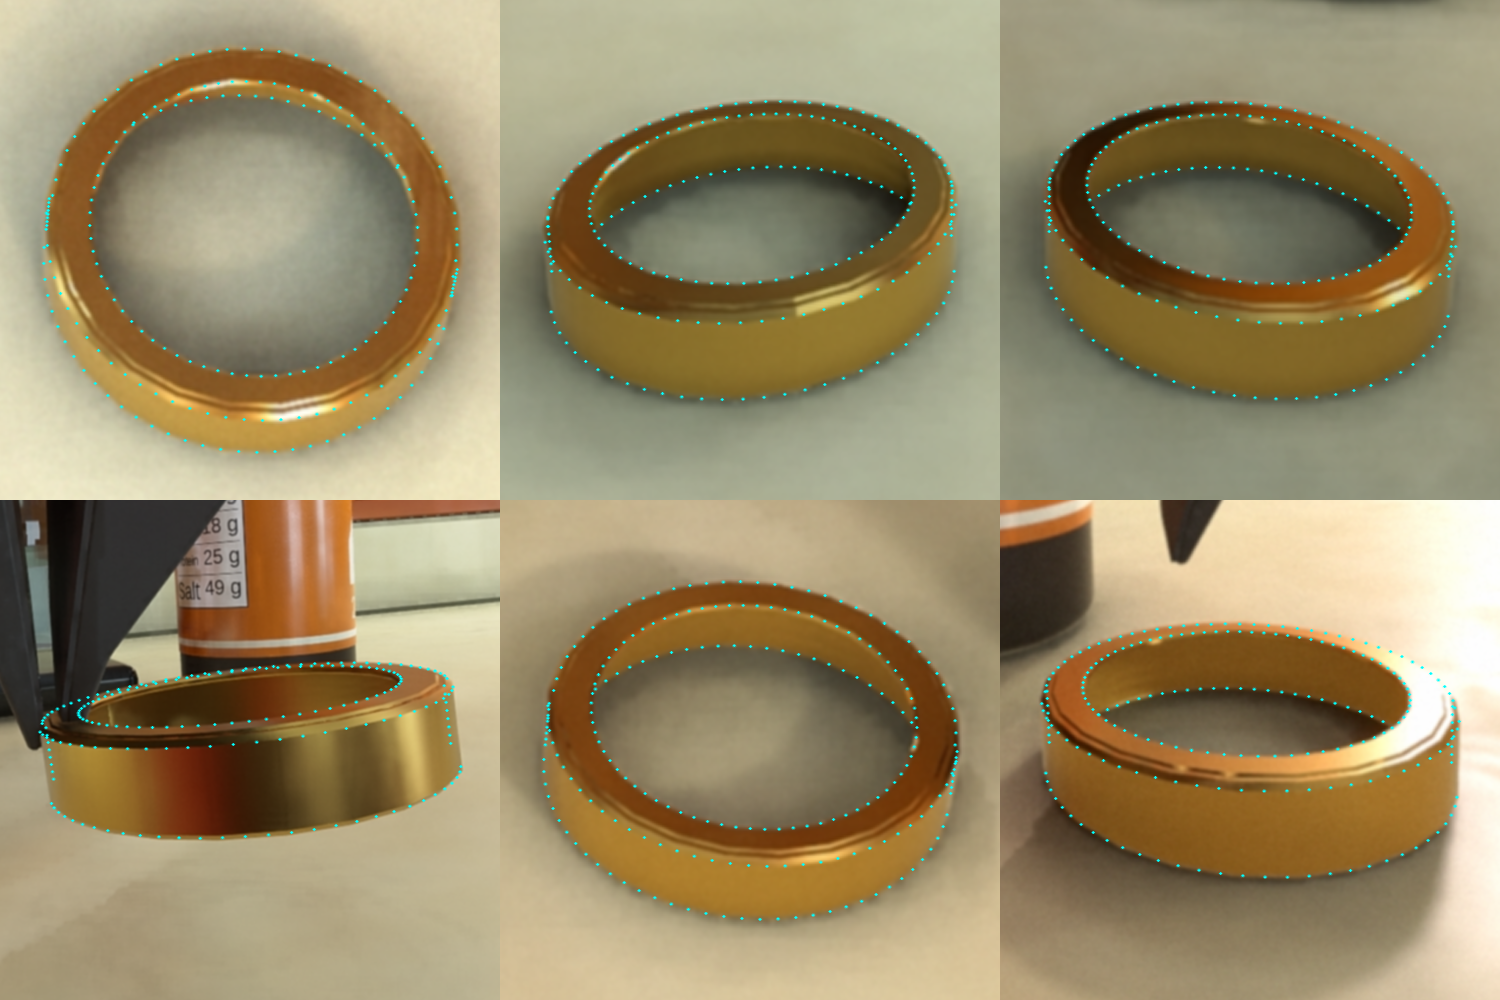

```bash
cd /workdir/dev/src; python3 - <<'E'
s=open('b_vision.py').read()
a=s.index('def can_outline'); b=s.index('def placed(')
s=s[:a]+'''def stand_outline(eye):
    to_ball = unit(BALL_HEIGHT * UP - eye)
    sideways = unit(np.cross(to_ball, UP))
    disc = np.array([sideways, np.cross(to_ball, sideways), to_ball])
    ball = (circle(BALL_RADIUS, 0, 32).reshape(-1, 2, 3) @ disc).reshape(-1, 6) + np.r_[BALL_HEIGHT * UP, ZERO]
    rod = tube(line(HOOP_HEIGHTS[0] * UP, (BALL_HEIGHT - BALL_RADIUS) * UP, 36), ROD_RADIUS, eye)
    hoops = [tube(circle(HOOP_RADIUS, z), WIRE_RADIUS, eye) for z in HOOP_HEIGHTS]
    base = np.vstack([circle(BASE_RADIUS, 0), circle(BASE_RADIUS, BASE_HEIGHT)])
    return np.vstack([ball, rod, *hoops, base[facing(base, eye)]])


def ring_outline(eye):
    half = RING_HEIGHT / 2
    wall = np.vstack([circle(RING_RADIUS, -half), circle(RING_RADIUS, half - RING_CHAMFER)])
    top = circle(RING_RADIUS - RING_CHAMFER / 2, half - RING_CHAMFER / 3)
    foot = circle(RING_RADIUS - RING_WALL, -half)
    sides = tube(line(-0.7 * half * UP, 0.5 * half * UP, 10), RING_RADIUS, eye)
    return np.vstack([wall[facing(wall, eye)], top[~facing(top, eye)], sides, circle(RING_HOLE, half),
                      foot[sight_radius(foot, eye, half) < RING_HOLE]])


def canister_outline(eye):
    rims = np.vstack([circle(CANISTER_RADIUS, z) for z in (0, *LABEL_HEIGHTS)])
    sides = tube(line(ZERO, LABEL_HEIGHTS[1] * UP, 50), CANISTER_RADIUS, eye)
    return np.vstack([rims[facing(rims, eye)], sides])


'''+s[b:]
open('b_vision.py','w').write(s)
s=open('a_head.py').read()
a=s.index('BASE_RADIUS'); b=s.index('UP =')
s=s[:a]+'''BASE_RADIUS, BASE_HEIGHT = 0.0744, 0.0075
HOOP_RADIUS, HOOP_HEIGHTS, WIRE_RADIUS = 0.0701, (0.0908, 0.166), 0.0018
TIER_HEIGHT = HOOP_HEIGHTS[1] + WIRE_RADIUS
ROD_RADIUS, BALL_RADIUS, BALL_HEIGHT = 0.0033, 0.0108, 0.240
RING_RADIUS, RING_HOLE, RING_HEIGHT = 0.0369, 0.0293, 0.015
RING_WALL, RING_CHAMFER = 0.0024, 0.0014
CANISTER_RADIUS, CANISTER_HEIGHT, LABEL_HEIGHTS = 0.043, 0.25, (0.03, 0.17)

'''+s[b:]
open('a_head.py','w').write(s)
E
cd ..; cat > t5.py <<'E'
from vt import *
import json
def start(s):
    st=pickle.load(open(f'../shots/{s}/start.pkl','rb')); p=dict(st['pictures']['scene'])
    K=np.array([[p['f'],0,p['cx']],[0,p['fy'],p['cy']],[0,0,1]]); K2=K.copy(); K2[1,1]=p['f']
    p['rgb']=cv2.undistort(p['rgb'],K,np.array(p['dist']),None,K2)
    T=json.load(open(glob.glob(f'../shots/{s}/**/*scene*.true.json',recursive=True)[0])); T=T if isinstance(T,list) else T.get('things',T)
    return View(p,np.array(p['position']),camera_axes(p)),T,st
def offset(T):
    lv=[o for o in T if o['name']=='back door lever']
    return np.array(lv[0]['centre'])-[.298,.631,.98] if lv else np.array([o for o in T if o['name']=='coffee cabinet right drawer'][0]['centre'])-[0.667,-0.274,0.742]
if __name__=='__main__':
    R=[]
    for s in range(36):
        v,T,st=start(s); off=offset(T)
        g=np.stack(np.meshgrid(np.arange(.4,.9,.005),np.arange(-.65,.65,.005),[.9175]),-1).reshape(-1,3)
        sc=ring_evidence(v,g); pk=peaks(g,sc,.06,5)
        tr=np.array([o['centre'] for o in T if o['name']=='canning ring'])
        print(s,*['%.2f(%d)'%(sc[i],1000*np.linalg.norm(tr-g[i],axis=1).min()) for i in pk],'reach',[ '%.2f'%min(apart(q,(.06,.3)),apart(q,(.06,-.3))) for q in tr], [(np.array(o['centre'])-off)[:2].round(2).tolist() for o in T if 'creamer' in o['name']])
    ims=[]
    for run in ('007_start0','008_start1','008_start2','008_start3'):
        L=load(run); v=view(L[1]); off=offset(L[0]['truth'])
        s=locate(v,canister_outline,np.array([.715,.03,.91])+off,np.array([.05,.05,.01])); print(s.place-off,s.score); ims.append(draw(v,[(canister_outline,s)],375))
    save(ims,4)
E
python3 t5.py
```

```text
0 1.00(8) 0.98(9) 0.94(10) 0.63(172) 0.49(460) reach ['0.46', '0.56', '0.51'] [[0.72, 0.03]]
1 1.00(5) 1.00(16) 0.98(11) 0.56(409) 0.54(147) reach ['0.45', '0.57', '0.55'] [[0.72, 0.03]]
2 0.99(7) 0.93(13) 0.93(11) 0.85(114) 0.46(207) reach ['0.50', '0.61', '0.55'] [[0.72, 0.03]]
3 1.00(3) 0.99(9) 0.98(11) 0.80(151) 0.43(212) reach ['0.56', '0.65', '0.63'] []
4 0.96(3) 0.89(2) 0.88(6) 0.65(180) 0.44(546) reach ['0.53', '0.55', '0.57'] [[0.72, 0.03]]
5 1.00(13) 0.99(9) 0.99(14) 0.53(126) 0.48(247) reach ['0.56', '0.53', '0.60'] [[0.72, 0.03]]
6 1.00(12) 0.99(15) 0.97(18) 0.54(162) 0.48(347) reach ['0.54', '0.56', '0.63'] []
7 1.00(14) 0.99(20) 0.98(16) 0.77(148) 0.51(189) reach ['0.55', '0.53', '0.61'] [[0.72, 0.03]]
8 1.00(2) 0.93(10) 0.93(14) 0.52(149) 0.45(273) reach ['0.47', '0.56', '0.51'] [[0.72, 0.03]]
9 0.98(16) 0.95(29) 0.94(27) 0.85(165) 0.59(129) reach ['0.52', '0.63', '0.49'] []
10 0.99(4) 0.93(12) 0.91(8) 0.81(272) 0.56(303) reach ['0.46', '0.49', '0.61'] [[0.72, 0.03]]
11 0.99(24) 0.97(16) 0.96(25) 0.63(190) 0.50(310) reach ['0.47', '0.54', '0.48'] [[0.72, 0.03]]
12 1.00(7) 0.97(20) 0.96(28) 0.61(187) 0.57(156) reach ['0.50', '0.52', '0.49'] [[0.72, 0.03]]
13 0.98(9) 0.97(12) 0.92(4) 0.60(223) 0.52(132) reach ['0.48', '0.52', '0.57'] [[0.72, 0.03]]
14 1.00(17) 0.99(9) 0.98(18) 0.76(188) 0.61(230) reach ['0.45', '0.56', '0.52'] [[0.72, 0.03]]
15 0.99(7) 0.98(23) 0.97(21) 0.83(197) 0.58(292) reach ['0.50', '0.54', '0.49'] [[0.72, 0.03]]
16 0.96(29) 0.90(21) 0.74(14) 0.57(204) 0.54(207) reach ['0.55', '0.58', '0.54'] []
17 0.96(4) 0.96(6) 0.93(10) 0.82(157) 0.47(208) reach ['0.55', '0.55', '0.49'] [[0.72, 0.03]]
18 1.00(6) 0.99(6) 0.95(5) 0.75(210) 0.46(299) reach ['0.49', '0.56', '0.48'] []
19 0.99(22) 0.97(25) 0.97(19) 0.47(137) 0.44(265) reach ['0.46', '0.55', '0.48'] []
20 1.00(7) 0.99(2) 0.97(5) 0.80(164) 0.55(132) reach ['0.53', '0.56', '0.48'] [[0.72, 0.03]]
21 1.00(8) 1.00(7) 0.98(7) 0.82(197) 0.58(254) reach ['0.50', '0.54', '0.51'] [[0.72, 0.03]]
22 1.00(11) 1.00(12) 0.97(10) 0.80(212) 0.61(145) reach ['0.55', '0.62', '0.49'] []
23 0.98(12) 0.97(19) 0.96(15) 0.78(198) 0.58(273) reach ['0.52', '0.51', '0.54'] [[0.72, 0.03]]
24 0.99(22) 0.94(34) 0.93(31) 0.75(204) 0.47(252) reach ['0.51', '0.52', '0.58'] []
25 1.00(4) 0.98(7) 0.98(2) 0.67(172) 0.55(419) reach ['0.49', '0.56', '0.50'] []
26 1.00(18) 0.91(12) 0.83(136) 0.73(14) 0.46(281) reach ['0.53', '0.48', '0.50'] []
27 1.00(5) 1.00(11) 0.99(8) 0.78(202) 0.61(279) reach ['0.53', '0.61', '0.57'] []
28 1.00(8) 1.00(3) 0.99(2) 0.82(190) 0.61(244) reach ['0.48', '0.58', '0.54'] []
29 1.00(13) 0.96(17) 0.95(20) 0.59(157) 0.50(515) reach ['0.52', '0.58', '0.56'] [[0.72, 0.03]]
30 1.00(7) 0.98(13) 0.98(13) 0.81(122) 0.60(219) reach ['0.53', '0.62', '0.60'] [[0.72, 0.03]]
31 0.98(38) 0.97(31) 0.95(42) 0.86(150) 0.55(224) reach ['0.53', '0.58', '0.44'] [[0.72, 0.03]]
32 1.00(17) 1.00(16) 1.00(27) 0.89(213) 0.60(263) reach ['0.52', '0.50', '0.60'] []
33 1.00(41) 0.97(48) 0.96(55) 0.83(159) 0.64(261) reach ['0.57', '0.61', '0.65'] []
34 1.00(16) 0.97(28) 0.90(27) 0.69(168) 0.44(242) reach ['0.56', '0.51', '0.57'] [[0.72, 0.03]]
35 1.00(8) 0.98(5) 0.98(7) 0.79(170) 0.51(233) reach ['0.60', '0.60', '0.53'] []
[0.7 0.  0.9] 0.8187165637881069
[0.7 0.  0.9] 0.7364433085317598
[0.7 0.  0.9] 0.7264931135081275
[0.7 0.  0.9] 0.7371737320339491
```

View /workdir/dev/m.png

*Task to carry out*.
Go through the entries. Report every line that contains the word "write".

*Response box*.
open('b_vision.py','w').write(s)
open('a_head.py','w').write(s)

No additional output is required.